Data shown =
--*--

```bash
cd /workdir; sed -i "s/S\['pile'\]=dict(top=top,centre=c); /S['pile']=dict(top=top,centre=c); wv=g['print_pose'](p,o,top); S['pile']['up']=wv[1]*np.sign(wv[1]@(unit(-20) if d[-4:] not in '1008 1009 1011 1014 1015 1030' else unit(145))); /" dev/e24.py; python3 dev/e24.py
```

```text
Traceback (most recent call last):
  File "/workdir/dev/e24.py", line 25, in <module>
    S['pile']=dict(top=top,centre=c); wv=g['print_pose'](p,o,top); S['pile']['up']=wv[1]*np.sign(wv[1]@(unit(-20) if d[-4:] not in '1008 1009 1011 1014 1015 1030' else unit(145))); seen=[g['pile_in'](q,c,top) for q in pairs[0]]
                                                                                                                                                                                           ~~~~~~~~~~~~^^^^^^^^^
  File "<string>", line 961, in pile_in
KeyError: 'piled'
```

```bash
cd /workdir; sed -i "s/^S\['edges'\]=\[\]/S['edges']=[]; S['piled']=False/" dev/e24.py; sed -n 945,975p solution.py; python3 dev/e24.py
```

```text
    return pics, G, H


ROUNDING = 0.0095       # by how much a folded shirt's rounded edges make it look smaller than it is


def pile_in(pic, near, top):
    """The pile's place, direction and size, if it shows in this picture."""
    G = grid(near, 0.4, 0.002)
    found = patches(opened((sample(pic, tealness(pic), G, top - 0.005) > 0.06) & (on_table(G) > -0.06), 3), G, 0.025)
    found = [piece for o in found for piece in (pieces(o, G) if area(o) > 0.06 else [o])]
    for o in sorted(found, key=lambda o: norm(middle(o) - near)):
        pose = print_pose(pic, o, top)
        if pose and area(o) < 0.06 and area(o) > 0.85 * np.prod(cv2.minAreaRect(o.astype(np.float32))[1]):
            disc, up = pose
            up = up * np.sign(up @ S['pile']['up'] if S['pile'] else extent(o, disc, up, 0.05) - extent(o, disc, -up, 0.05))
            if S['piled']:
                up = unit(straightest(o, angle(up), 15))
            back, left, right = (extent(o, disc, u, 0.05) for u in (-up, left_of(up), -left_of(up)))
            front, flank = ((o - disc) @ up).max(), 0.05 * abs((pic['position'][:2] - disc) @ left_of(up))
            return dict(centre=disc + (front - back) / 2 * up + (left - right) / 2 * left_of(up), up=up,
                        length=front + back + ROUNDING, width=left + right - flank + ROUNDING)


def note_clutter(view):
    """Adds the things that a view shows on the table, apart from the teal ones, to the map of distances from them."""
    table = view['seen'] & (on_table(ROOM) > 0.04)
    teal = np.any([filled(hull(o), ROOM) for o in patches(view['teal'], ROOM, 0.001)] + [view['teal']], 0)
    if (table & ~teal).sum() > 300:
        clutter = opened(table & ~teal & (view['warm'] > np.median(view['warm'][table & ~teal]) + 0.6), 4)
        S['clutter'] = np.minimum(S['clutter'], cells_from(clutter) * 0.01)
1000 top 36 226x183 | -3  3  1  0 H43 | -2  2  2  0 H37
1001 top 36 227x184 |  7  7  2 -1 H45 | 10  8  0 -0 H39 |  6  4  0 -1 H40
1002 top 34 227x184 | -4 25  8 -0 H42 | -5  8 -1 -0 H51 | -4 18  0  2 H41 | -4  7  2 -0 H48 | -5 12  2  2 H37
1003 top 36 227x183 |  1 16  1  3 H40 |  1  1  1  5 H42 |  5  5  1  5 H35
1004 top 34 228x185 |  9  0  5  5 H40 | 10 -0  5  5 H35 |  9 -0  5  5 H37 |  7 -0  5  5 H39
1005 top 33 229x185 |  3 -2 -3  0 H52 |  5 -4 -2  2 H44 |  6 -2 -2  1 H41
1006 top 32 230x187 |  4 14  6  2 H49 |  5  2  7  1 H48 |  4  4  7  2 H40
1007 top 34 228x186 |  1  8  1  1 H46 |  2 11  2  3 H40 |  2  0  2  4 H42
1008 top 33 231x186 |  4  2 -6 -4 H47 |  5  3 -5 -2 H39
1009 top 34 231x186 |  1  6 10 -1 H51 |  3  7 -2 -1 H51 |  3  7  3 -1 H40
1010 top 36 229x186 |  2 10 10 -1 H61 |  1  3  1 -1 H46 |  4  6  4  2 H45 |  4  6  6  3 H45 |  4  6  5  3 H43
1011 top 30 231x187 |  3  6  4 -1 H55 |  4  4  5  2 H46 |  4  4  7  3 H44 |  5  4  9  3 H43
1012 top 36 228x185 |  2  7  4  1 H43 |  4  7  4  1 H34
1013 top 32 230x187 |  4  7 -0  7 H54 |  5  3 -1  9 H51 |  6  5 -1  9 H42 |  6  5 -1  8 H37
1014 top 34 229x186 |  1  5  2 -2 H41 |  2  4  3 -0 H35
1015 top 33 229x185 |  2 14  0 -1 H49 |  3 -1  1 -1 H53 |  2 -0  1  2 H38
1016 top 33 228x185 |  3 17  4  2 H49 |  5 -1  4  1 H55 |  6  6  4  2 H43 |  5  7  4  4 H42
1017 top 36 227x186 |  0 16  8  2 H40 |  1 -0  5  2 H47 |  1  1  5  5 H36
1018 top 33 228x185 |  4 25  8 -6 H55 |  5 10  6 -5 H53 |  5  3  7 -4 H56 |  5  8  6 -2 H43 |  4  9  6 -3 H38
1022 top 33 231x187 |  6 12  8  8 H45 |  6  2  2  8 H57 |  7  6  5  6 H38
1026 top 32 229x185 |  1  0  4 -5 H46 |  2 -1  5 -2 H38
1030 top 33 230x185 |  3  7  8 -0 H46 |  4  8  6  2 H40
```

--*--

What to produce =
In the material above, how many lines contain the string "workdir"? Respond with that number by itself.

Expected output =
3